13 days left.
It got me thinking about luck. It's hard to hang your hat on it, ya know. I don't believe that it was bad luck that Hope got cancer. And I don't think she'll need to be lucky to continue to be healthy after her treatment ends. But on the other hand I also don't think God gave her cancer or took it away, or that if we just pray hard enough it won't come back. That's not the God I believe in. So where does that leave me?
Genetic mutation and variation isn't lucky or unlucky - it just is. It's remarkable to me that cancer isn't more prevalent. Life on a molecular level is insanely complicated. So much has to go right. And even with the number of fail safes in the system, you would think that the combination of unrestrained cell proliferation and the prevention of cell death would happen more often.
If I did rely on luck, I suppose I might have to buy into the notion of how too much talking about the future might "jinx" us. But I refuse to believe in causing genetic mutations because of conversations or thoughts or a lack of prayer or even a lack of goodness. I won't put human agency or omission on the hook for a process that even the smartest scientists in the world and the holiest spiritual leaders can't explain.
Did you read Humans of New York over the last few weeks? HONY is an incredible website and Facebook page that tells people's stories - with an image or two and a few paragraphs of text, it manages to convey the breathtaking, heartbreaking, mundane beauty of being a human being.
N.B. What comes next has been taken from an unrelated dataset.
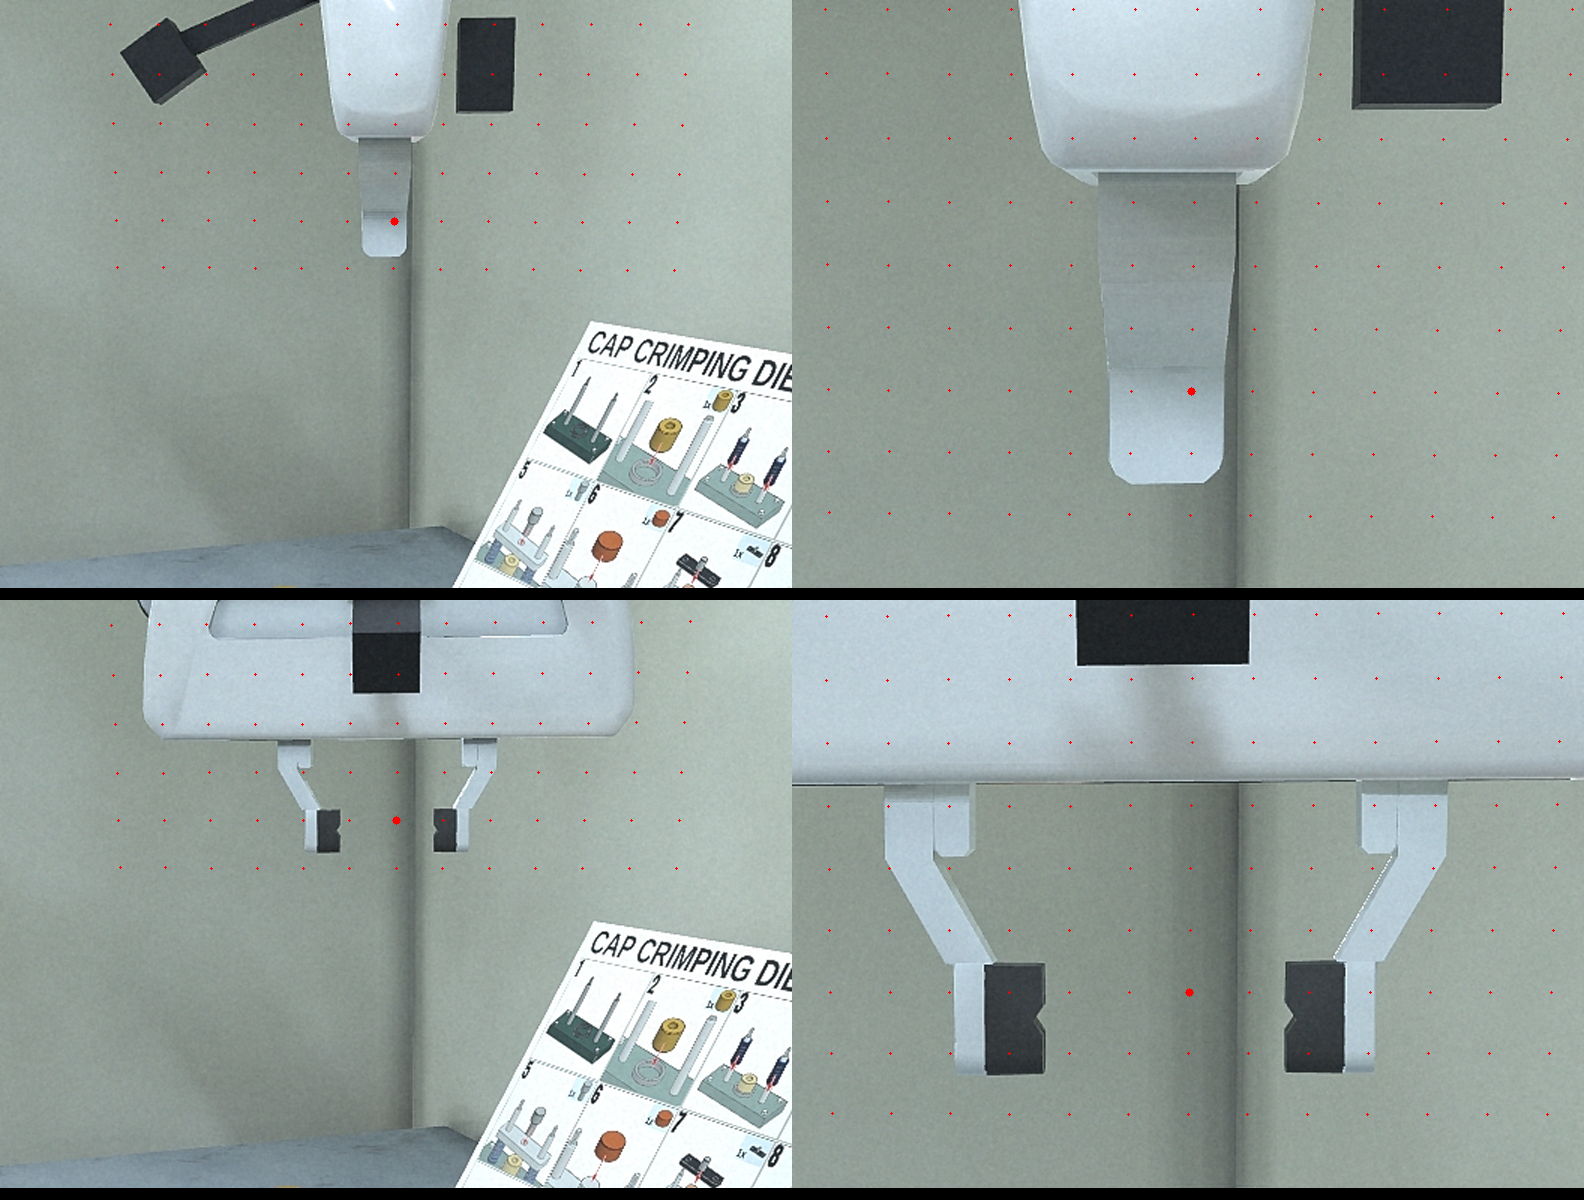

A couple of weeks ago, I noticed a HONY post that one of my FB friend's "liked" in my feed. The picture accompanying the post had a bald kid in it - so needless to say, I clicked on it. HONY was just beginning a series of stories about families and medical staff at Memorial Sloan Kettering's pediatric oncology unit. Everything I've ever wanted to tell you about the bizarre juxtaposition of joy and terror - and so much more beyond my experience - are laid bare in these stories. When the telling was done, HONY had raised $3.8 million for pediatric cancer research.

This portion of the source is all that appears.